Learning from your mistakes

At SarawakYES! we always emphasise the need to learn from mistakes, whether it’s for our career, education or personal growth.

Yet we live in a world where not everyone can tolerate mistakes, and many parents have been teaching their children not to slip-up, supposedly so that they don’t grow up to become incompetent or troublesome.

The truth, however, is that whether intentionally or not we all make mistakes. But it’s the way you interpret and confront yours that will eventually define you as a person.

If you read stories of accomplished individuals, you’ll find their achievements are due to their willingness and determination to learn from and overcome their mistakes.

The question then is how can you grow from your mistakes?

DO:

Acknowledge and take responsibility – This is your first step towards learning from mistakes. It can be uncomfortable at times, but your readiness to admit and be accountable can quicken the process of identifying and resolving your errors.

Perceive your mistakes as learning opportunities – This enables you to boost your self-confidence, which helps in taking more risks in the future.

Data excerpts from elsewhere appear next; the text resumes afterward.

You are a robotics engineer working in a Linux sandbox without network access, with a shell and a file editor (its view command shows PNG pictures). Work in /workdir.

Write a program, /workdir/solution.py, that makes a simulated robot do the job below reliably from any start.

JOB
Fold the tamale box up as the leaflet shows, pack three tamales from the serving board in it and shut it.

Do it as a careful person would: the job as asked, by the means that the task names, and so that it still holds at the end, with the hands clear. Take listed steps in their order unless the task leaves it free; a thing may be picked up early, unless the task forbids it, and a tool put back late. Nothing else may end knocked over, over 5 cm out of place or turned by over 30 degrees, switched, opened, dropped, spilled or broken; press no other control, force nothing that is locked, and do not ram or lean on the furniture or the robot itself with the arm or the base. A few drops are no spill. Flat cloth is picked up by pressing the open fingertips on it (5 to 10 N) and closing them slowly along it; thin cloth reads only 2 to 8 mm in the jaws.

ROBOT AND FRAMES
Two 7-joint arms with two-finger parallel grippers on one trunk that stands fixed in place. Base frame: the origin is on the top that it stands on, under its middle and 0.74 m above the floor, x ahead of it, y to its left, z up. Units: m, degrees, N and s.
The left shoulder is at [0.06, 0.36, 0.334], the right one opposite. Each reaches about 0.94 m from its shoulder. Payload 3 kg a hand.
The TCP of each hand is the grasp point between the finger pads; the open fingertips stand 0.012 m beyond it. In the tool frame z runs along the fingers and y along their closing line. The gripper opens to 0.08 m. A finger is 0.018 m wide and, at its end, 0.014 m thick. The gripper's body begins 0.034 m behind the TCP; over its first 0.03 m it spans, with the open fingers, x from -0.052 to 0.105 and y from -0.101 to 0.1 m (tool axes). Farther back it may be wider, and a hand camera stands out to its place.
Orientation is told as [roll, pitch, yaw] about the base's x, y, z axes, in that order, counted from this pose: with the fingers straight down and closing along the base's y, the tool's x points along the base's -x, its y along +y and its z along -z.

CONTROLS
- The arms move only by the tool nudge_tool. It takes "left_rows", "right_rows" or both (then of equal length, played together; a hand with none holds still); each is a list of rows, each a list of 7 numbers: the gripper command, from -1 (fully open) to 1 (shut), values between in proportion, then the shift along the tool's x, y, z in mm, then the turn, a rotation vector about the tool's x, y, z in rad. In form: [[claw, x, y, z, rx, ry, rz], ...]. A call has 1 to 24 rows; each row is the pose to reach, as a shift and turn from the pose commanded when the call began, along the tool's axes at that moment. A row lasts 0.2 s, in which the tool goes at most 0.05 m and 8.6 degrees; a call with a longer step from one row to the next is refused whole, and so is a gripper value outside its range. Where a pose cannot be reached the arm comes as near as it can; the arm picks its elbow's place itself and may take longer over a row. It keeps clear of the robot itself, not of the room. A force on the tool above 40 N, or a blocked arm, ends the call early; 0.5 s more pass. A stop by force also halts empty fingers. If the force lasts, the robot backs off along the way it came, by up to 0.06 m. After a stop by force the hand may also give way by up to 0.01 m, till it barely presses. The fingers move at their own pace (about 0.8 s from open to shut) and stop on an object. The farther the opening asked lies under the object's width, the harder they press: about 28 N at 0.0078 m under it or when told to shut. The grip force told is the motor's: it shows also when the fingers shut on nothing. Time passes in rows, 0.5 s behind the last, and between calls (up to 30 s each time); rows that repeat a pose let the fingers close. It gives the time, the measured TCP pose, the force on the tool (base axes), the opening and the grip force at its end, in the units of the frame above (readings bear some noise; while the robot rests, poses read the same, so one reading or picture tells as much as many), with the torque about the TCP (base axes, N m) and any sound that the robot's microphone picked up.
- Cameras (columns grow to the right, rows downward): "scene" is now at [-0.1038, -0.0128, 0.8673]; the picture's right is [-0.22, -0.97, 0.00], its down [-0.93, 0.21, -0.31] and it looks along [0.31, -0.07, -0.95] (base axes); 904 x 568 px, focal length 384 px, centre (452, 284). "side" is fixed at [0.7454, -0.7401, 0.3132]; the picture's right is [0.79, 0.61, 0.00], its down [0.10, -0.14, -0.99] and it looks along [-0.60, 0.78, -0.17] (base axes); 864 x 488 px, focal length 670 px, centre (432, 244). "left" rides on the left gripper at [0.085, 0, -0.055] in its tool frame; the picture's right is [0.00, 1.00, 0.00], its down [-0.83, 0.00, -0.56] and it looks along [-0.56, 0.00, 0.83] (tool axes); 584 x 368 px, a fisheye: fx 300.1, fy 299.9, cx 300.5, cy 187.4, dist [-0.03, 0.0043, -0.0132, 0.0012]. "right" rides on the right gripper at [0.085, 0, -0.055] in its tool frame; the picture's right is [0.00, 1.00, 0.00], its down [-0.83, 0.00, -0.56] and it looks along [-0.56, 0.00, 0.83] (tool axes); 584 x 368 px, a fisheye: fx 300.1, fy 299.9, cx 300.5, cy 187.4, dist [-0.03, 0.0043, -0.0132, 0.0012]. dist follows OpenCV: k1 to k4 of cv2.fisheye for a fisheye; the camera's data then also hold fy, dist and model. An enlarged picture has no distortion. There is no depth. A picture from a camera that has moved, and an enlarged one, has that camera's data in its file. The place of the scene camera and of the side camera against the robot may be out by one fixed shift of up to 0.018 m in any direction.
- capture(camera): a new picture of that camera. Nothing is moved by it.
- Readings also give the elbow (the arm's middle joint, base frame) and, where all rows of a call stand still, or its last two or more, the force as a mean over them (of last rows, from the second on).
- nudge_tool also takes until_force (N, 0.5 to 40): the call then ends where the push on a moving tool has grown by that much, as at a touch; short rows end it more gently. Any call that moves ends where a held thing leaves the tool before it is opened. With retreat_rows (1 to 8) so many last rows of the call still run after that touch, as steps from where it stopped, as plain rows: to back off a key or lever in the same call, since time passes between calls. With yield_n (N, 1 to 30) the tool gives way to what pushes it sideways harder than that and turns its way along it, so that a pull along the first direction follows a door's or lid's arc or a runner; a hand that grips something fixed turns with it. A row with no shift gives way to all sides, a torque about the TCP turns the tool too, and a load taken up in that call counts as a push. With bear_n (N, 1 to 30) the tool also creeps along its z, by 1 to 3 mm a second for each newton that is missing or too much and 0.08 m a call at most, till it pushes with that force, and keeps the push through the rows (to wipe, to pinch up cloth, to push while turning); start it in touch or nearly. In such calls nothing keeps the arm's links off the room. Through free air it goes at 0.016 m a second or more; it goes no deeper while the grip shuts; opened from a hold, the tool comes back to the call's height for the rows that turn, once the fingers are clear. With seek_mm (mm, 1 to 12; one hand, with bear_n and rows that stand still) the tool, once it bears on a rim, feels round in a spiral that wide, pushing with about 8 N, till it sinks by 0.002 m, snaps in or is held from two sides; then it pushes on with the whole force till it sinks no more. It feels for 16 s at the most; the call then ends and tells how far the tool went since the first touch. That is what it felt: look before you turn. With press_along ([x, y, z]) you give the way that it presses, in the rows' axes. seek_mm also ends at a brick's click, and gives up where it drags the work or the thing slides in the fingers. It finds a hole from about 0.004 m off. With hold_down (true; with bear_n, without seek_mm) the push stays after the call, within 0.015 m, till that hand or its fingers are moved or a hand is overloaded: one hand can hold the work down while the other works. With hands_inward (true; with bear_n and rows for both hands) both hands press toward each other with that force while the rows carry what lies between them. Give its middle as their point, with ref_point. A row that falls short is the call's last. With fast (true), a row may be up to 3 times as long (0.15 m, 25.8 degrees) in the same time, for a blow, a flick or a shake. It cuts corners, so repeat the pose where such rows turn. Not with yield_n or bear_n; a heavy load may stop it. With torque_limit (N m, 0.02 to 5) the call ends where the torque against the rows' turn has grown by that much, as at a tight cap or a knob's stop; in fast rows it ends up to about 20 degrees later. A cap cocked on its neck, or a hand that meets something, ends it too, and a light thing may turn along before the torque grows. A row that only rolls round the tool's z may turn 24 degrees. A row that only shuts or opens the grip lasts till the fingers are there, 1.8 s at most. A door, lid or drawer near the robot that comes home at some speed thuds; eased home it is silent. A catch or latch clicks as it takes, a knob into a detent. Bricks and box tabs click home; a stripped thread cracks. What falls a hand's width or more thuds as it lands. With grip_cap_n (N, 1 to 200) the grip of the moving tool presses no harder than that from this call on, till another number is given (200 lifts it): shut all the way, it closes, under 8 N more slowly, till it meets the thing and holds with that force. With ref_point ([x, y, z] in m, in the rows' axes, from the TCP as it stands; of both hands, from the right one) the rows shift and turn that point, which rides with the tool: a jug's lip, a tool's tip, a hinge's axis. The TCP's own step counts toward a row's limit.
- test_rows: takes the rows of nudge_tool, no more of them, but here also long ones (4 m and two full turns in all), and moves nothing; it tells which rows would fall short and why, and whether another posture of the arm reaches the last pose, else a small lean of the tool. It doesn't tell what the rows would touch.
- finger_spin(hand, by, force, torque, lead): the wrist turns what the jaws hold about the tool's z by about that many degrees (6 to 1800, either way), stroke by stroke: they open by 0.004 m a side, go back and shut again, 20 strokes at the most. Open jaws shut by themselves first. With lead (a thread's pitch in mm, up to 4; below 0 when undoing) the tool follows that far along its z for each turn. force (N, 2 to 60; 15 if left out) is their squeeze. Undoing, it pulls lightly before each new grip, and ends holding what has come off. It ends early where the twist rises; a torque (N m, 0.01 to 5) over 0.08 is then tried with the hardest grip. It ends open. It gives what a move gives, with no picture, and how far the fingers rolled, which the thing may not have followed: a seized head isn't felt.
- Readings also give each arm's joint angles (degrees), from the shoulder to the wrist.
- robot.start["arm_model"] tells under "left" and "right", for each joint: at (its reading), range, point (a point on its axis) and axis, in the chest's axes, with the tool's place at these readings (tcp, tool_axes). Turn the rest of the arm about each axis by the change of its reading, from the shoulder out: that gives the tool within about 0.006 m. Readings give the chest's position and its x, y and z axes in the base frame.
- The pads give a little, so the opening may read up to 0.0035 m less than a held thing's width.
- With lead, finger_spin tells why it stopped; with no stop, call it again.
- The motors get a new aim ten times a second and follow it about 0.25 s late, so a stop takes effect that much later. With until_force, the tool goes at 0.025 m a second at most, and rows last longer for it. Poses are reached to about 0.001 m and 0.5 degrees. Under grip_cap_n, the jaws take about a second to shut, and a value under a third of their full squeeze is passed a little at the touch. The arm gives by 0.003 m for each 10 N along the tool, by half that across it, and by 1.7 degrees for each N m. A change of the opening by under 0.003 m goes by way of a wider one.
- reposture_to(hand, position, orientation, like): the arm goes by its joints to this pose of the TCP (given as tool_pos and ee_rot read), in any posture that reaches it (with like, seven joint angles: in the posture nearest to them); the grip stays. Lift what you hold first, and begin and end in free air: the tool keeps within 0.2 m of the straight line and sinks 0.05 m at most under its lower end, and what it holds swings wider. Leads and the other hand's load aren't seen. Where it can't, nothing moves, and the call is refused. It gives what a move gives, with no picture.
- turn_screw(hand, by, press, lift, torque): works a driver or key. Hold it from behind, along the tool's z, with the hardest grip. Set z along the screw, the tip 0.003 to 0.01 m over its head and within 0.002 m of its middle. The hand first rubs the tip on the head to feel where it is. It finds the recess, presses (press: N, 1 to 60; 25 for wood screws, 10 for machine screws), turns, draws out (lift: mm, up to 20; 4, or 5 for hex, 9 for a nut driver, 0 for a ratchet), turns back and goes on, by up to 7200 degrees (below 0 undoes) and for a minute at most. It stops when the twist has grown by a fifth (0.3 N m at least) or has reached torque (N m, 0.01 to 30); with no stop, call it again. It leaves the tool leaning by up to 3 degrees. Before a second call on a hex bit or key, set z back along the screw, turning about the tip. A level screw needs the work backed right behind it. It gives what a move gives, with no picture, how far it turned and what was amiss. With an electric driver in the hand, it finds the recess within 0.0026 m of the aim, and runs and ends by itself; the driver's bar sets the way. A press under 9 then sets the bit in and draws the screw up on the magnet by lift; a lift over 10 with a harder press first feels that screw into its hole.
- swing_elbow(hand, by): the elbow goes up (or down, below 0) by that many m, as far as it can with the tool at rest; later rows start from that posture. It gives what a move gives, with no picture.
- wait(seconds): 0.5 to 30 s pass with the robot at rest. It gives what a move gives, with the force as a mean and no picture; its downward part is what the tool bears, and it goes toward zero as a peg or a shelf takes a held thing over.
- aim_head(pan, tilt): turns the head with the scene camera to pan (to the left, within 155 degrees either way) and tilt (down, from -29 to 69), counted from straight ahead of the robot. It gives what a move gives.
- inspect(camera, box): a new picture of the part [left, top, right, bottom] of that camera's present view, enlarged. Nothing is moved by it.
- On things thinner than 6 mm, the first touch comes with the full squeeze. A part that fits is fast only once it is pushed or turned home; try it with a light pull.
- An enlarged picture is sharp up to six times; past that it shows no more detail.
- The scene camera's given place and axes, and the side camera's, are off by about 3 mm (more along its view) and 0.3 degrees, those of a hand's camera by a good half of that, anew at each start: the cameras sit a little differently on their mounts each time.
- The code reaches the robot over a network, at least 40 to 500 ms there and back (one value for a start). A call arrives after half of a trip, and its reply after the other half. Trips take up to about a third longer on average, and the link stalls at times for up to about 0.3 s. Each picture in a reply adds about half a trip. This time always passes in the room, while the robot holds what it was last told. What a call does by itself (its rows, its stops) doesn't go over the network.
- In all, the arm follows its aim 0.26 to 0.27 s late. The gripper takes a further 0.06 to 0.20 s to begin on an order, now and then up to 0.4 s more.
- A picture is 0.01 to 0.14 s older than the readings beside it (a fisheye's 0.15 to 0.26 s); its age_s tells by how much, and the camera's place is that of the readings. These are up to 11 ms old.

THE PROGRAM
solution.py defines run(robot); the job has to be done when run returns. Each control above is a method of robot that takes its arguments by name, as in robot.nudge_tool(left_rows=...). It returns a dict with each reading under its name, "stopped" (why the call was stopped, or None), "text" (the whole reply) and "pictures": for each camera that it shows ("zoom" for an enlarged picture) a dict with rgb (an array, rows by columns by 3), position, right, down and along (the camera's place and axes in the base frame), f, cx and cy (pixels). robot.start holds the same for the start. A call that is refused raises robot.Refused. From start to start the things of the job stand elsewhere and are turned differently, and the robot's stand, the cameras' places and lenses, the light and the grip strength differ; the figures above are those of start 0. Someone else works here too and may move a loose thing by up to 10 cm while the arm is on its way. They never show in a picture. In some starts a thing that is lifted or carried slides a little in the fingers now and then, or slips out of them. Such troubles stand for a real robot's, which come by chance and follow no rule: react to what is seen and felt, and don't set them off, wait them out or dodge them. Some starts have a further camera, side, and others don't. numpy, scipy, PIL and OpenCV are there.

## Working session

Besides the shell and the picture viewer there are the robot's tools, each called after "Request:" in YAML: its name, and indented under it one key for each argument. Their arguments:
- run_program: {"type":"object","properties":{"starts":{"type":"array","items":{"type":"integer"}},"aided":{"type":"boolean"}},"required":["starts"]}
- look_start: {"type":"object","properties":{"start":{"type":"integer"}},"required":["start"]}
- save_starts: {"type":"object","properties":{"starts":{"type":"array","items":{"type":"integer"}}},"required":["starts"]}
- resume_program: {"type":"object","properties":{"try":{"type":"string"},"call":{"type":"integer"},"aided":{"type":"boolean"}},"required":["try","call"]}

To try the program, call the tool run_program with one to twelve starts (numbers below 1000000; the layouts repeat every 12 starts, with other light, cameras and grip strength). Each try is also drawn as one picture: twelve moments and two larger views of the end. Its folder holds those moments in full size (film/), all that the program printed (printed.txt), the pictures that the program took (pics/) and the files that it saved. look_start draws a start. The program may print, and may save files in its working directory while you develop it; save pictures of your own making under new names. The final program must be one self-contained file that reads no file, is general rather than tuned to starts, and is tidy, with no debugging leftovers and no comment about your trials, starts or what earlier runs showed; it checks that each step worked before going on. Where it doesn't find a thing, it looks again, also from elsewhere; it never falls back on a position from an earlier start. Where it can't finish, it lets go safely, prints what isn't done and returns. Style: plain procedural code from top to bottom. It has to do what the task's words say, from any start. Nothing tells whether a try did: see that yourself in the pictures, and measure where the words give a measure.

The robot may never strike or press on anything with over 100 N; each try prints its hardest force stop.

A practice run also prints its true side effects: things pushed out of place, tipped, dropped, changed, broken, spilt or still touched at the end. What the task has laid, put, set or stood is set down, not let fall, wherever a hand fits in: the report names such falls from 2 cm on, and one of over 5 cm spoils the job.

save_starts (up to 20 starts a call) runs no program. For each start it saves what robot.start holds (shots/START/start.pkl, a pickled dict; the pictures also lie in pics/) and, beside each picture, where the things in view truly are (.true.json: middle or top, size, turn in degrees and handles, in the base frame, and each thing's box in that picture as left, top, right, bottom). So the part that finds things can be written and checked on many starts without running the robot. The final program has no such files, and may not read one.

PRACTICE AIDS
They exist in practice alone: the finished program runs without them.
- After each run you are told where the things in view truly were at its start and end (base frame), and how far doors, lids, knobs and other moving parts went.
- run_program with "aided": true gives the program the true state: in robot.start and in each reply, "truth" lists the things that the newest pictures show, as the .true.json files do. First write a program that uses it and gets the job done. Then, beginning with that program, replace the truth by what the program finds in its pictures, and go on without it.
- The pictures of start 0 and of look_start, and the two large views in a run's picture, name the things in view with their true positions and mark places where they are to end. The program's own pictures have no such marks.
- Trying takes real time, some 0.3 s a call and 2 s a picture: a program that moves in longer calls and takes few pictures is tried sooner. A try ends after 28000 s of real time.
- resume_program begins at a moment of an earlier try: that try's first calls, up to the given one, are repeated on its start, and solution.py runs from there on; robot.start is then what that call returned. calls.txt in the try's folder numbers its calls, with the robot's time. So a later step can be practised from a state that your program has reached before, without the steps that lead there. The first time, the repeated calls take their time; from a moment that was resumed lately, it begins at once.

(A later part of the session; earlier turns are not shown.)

Reflect on your mistakes – Whether on your own or with someone you can trust, ask honest questions about these mistakes and then find ways to ensure that you don’t repeat them.

Apologise for your mistakes if they end up affecting others – Assure the people who’ve been affected that you won’t do it again. Your apology needs to be genuine and sincere so people can recognise you for your strength, honesty and accountability.

DON’T:

Dwell on your mistakes, as it can be unproductive and stressful – Self-reflect on your mistakes, move forward and remind yourself that as long as they aren’t deliberate, there’s no harm in making mistakes.

Blame others or justify your mistakes – This won’t provide any closure to yourself or others affected. It also shows your reluctance to learn from your mistakes, which can lead to the greater possibility of repeating them in the future.

Repeat the same mistakes too many times – This may suggest you’ve yet to fully grasp lessons learnt from your mistakes or you’re not committed and disciplined enough to change for the better.

Fear making mistakes – In fact, not encountering any mistake at all can be your biggest mistake. The more you experience and overcome mistakes, the more capable you become in navigating through life, giving yourself more room for personal development.

This is a weekly column by SarawakYES! – an initiative driven by Faradale Media-M Sdn Bhd and supported by Angkatan Zaman Mansang (AZAM) Sarawak – to provide advice and stories on the topics of education and careers to support Sarawakians seeking to achieve their dreams. Join us on Facebook, Twitter, Instagram and YouTube.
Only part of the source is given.